The preceding figure shows the UI of the Qingteng Job Hosting Platform.
We usually need to analyze job performance for the business team to help debug some problems. This process is relatively complex. As a result, we have made great efforts to provide more information to the business team, so that they can analyze and locate problems independently.
First, we added all the metrics to Druid, allowing users to use Superset to analyze various job metrics.

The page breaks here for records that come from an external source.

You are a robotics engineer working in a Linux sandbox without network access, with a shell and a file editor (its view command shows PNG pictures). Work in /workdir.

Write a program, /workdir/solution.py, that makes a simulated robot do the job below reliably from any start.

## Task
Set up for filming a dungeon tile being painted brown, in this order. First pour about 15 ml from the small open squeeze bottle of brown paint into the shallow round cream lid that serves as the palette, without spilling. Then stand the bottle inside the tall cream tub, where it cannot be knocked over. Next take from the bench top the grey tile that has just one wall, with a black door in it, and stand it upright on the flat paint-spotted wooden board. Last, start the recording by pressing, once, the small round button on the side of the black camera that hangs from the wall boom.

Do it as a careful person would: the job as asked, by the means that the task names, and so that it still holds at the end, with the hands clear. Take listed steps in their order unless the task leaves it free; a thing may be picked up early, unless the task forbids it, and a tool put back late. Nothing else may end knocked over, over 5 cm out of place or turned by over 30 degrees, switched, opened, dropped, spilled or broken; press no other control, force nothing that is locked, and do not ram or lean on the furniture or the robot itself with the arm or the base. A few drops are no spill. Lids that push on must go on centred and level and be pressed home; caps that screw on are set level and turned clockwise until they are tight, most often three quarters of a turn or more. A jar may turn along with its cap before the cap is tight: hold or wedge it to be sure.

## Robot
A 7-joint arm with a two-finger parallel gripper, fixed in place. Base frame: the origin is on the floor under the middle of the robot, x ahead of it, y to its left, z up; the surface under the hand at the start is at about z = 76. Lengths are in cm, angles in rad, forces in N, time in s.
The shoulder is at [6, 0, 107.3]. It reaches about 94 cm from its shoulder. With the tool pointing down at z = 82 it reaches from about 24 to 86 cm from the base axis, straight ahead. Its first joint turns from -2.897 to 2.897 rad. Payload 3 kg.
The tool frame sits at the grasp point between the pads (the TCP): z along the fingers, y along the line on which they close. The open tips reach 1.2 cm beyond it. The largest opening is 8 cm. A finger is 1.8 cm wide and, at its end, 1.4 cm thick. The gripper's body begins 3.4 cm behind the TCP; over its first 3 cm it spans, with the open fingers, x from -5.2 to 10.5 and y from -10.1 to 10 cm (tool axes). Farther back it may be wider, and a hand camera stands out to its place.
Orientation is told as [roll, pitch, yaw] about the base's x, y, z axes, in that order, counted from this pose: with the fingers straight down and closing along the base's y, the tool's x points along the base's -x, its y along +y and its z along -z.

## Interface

Second, we made some improvements to the WebUI of Flink. Now, you can print Java stack traces on the WebUI in real time. In the web-based DAG, a sequence number is added to each vertex and the ID of each concurrent subtask is added to the subtask information.
Third, we enriched exception messages by clearly displaying hints in specific scenarios, such as machine downtime. Fourth, we added more metrics.
Kuaishou plans to accomplish two things in the future:
First, continue the ongoing development of Flink SQL. SQL can help reduce development costs for users. Currently, we are also connecting SQL to real-time data warehouses. Therefore, Flink SQL will be the most important aspect of our work in the future.
Second, we hope to optimize certain resources. At present, the business team may inaccurately estimate resource usage and concurrency when submitting a job. As a result, the system may allocate excessive resources, resulting in a waste of resources. In addition, we will explore ways to improve the overall resource utilization in the cluster.